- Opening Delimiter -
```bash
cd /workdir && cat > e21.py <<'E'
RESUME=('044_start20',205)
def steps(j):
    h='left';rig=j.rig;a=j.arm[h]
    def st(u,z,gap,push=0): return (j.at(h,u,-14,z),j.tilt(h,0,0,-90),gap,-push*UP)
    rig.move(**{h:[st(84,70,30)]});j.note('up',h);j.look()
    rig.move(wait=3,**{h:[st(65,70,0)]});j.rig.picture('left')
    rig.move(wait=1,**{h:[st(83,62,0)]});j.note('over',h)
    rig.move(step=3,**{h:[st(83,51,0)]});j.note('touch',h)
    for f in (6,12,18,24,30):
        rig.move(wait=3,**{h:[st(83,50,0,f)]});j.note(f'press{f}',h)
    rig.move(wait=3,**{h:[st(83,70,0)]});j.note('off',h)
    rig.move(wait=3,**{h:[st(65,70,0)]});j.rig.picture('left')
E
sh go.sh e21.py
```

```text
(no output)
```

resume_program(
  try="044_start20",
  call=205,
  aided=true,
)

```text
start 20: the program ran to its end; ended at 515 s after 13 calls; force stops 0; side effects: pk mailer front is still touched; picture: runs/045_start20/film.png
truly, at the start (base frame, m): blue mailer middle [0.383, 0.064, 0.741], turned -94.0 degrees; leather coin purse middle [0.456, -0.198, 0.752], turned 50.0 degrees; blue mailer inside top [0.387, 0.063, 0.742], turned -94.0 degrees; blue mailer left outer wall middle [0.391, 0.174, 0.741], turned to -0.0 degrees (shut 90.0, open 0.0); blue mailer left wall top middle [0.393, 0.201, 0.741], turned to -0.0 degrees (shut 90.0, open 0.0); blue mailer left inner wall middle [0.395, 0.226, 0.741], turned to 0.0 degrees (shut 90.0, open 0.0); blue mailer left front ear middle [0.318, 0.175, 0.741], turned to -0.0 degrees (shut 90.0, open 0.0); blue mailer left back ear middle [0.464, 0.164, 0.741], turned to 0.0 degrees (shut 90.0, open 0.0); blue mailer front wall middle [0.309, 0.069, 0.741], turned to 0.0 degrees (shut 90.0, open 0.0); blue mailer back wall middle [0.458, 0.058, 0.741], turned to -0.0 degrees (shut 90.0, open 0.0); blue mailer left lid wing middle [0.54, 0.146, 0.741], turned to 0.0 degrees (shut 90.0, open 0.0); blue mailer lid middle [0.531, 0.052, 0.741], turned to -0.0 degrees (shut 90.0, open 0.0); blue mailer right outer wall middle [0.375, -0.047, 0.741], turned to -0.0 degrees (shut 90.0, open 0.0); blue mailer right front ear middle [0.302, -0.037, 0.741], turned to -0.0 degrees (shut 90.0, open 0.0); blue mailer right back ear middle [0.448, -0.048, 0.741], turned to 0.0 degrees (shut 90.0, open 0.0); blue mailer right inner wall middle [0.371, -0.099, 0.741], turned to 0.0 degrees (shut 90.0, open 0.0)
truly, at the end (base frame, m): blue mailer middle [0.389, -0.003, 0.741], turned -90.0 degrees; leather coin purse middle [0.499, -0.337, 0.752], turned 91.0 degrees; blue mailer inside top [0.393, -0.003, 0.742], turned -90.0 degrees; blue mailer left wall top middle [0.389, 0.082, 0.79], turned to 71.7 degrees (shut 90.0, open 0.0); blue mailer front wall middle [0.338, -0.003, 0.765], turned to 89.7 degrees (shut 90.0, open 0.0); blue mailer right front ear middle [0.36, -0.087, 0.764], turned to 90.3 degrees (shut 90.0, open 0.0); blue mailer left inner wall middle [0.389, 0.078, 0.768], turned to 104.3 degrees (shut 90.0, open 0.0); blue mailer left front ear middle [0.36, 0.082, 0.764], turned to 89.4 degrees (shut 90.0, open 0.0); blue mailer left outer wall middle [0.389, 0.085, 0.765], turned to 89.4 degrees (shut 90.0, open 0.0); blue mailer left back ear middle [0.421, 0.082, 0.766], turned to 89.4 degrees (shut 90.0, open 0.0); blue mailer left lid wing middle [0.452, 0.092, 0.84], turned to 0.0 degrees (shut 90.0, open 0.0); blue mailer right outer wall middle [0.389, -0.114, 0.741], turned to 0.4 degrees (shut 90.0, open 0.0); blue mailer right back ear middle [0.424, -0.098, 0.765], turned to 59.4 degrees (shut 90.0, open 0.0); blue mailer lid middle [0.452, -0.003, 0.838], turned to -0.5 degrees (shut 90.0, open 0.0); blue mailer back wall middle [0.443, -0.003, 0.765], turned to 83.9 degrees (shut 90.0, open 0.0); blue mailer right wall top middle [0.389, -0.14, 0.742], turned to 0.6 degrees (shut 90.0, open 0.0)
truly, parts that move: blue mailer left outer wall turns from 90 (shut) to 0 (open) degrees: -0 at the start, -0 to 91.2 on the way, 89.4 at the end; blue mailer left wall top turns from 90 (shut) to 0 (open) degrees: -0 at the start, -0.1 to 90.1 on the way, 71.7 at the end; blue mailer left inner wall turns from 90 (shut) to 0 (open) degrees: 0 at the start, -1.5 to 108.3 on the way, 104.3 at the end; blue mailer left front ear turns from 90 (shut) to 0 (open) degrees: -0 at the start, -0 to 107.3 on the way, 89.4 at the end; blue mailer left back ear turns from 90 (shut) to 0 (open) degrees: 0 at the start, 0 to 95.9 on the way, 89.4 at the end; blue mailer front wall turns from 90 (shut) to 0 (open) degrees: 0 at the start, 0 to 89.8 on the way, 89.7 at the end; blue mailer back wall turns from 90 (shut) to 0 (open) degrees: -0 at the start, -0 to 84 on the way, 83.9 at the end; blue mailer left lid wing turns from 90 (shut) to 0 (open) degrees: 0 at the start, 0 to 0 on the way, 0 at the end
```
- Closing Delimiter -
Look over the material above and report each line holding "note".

    rig.move(**{h:[st(84,70,30)]});j.note('up',h);j.look()
    rig.move(wait=1,**{h:[st(83,62,0)]});j.note('over',h)
    rig.move(step=3,**{h:[st(83,51,0)]});j.note('touch',h)
        rig.move(wait=3,**{h:[st(83,50,0,f)]});j.note(f'press{f}',h)
    rig.move(wait=3,**{h:[st(83,70,0)]});j.note('off',h)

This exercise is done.